Lesions involving the eyelid margin are widespread. Such lesions can arise from the eyelid skin, glands, or blood vessels. They can be benign, as in eyelid nevus, or malignant, as in basal cell carcinoma. We have covered the surgical treatment of eyelid skin cancer in other blogs. In this blog, we will focus on benign lesions.
Regarding the cause, lesions can be inflammatory, neoplastic, vascular, or traumatic. Eyelid scars, secondary to trauma or previous surgery, can affect eyelid function and cosmesis. When the scar deforms the eyelid margin, it is amenable to the same treatment as a benign lesion.
The pentagonal wedge resection
A simple, safe, and effective way to remove a lesion that involves one-third or less of the eyelid margin or to improve a scar in this area is to excise the compromised tissue using a full-thickness wedge resection technique.
This technique is a minor procedure achieved under local anesthesia unless the patient prefers sedation. It can be performed in the operating room or the doctor’s office. The surgeon marks the skin and then numbs the area around the lesion with a local anesthetic.
A surgical blade is used to make full-thickness vertical incisions through the eyelid in the marked sites. It is important to include the full height of the tarsus in the resection. Employing a pentagonal design in the excision is crucial to facilitate adequate eyelid reconstruction. Doing this helps guarantee the best cosmetic outcome while preserving eyelid function and preventing complications.
Eyelid reconstruction with direct closure
After the tissue has been excised, the surgeon needs to reconstruct the different layers of the eyelid, called lamellae. Defects involving less than one-third of the eyelid length can generally be reconstructed by approximating the wound margins with sutures. This approach is termed direct closure.
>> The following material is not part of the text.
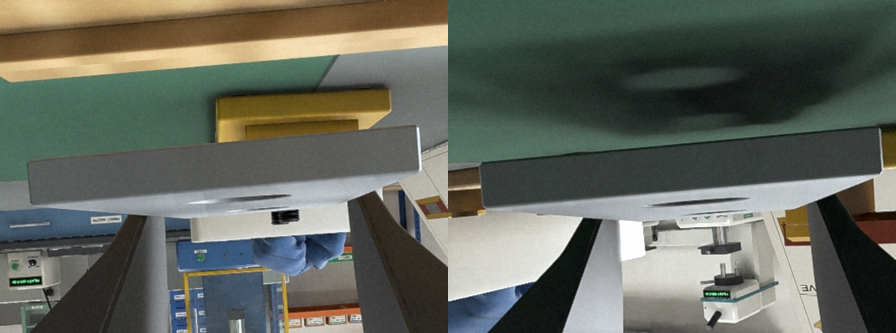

The posterior lamella is reconstructed first. The surgeon places two or three absorbable sutures through the tarsus (a firm plate of connective tissue) on each side of the defect. Finally, the skin and muscle, i.e., anterior lamella, is closed with non-absorbable sutures.
After the procedure, patients should expect mild bruising and swelling, which can last approximately a week. Follow-up is scheduled between days 8 and 10. Results are seen around week 2 or 3 post-op, while normal eyelid function and good cosmesis can best be appreciated one month after the procedure.